Durante unos segundos Juanín permanece en silencio, mirando a Boris, intentando encontrar en su memoria el estribillo de otro tema de su adorado grupo. Al final, vuelve a gritar:

—¡Que no te metas con mis grupos! ¡Que no te metas conmigo!

La enfermera se interpone de nuevo entre él y el camino de vuelta hasta Boris y, a duras penas, consigue sacarlo de la estancia:

—Vamos, Juanín, vale ya.
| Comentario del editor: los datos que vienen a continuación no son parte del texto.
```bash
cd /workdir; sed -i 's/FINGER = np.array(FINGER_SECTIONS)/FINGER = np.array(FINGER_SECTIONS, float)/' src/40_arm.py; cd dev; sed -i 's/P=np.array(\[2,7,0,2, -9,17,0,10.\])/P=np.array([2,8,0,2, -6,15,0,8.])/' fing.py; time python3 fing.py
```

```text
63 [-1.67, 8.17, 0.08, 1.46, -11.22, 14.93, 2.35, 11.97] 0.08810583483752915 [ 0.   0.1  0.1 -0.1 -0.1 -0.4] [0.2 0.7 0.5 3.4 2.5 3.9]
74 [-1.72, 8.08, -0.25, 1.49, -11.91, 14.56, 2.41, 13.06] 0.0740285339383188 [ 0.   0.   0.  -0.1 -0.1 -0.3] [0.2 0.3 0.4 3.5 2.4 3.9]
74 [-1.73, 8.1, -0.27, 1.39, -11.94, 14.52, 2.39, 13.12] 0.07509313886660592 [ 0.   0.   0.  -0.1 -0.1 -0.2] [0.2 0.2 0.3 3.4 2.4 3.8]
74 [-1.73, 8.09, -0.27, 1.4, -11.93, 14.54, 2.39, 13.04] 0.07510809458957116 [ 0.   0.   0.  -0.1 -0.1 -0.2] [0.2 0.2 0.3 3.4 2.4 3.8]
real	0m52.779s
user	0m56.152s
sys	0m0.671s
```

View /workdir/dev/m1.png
Vamos, haz el favor. Vamos.

El enfermero que ha quedado a cargo de Boris le reprende por soliviantar a Juanín.

—Ha empezado él. —Se defiende.

A pesar de la excusa, el enfermero insiste en hacerle responsable del pequeño tumulto que se acaba de formar.

—Él es el que ha empezado y el que estaba sentado encima de mí dándome manotazos, ¿no?

—Lo sé Boris pero tú deberías ser un poco más…

—Joder, vaya día llevo. ¿Sabes lo que te digo? Que os vayáis todos a tomar por culo. El enano este y tú y todo este puto sanatorio. Os podéis ir a tomar por donde amargan los pepinos porque, en lo que a mí respecta…

Diez minutos después Boris está en su habitación, con cinco miligramos de Diazepam abriéndose paso desde la aguja que se los ha inyectado en el brazo hacia el resto de su anatomía.